Rick at the Mont Huye - a beautiful place

1) We get caffeine at Bourbon Coffee in Kigali.

2) We get in the Volcano Bus. Seriously. Volcano. Gets in. The Volcano Bus.

3) We are driven south to Butare. About 3 hours. When they say Rwanda is the land of a thousand hills, they underestimate. It is rolling, beautiful, crowded, cultivated land. People work with hand tools. The roads are in amazing shape. Drivers are much less crazy than in Uganda, or Montreal. We see farmers, students, women with bundles on their heads, prisoners in work gangs wearing bright orange jumpsuits. We see the evidence of both genocide, and recovery. It is a big drive.

4) We arrive in Butare, in Huye district. Much bigger than we thought. The Hotel de Mont Huye is lovely.

5) We meet Gloria Magambo - who will become our guide and organizer. Gloria works for the festival, and is Help incarnate. She quickly becomes our hero. We visit a hardware store to buy wire, bulbs, and fixins for the homemade footlights we will need for the Kigali shows (we will be performing in a restaurant). We choose a different venue to do the show in in Butare - on the stage of the large Main Auditorium at the National University of Rwanda (a very beautiful campus). We begin to make plans for the lighting hang, sound and riser installation.

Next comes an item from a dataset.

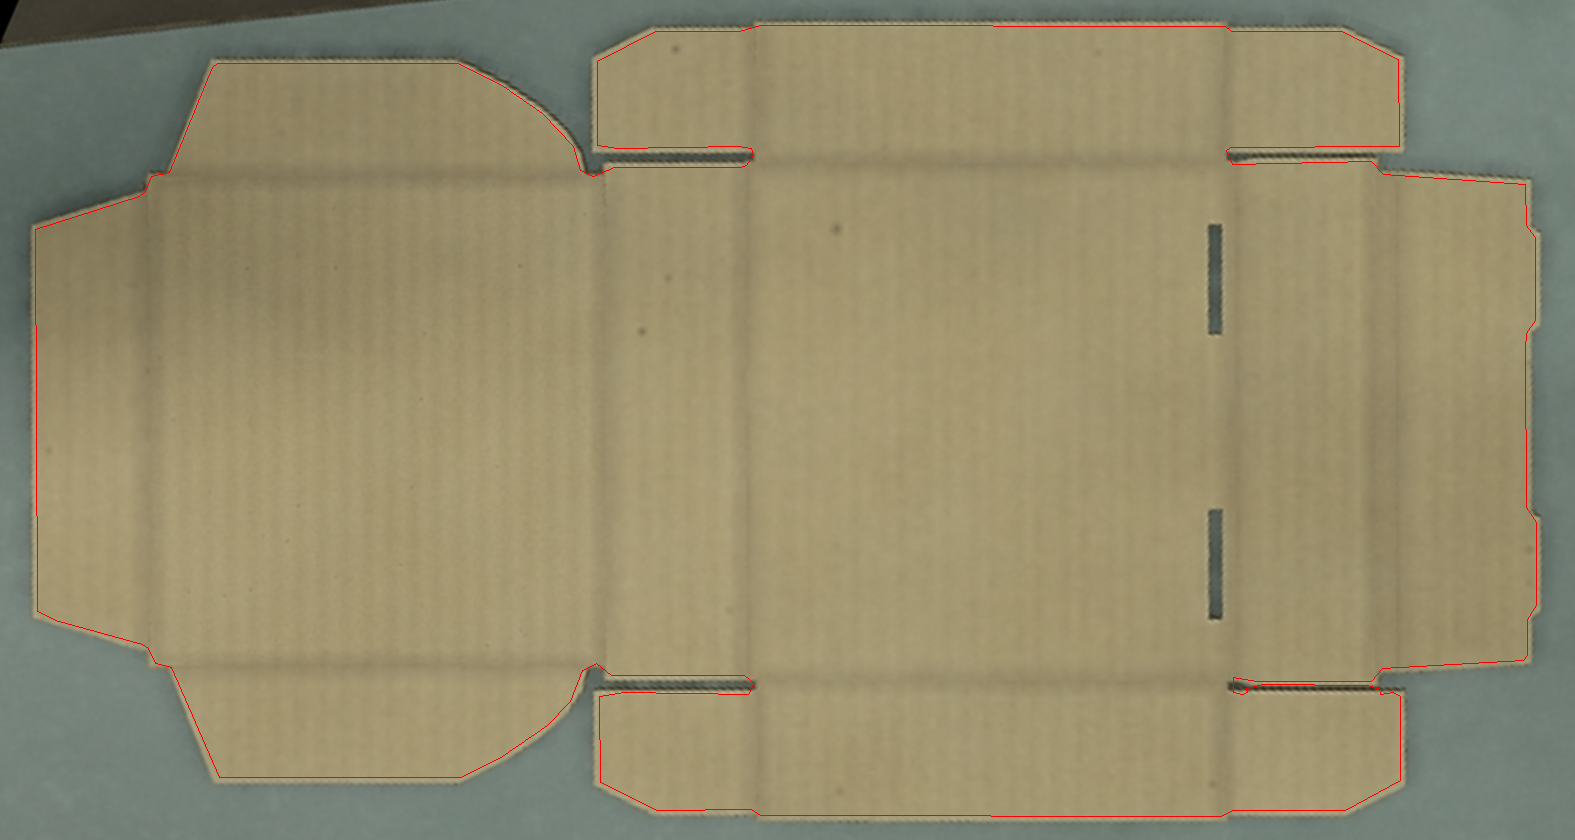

6) In a cab back from the theatre, I have my first conversation about the genocide. Gloria grew up in Uganda, exiled. She was a child when the genocide began. Her father escaped with her. They walked to Uganda. She is now the only relative her father has left. Rick asked her where she feels her home is. Nowhere, she says. In Uganda, she was called a foreigner. In Rwanda, she speaks the native language only haltingly. She is caught between places.

But she is radiant, and very good at her job.